The already-impoverished country of 28 million people was being slowly starved into submission by the Saudi coalition. Countless Yemeni children were dying from hunger as Saudi naval forces restricted entry of ships carrying food and flights into the country.
I wanted my two little boys to be aware of how lucky they were and appreciate that many others in the world were struggling, but I didn’t realise Nathaniel had heard me talking to my husband about the starving kids in Yemen. But he clearly had. I gave Nathaniel a huge hug and thanked him for thinking of them, promising to send photos to him and his brother as soon as I landed.
My Yemen trip was one of many assignments I undertook during my three years as the ABC’s Middle East Correspondent. I’d arrived in the region in 2015 with my family in tow. At thirty years old, this was my dream job and I felt so privileged to be there for the public broadcaster, based in Jerusalem and reporting from all over the region.

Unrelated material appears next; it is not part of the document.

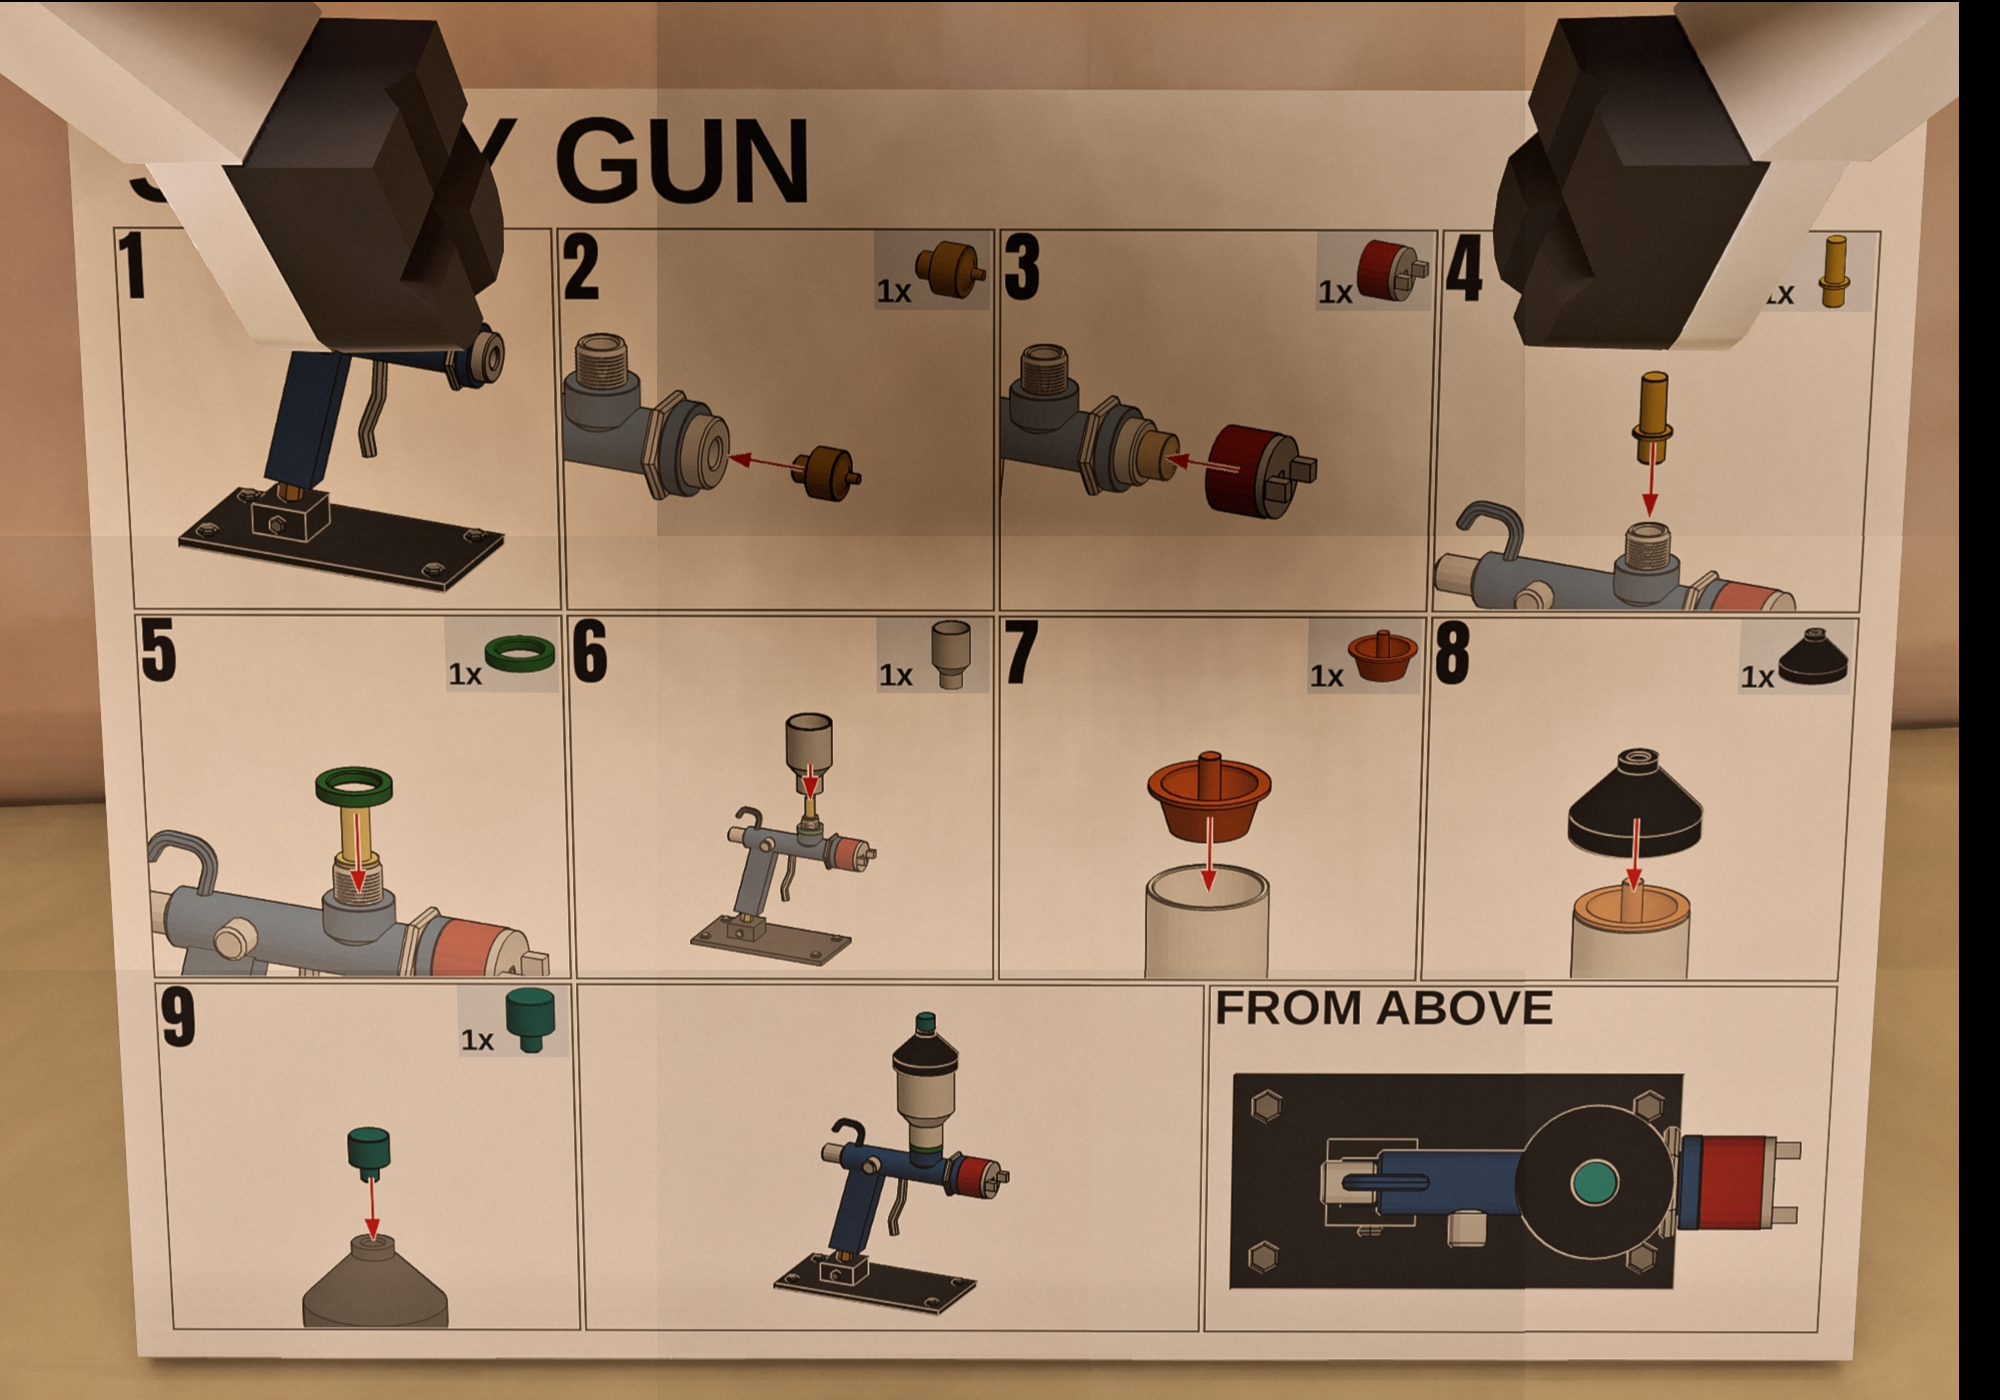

During my stint in the Middle East, I reported on a litany of wartimes throughout the region– hospitals bombed in Syria and Yemen, civilians targeted, chemical weapons attacks, food used as a weapon of war.
I became a journalist because I wanted to expose the truth, uncover the evidence of injustice around the world – inspire change and action to make the world a better place. But what difference did it make if the world just shrugged its soldiers and looked the other way?
I became a journalist because I wanted to inspire change and action to make the world a better place.
My trip to Yemen was one I was certain would have impact
When we finally secured visas, we had been trying to get into Yemen for months. Compared to the war Syria, Yemen was barely been in headlines, and I was desperate to get inside and document what was going on.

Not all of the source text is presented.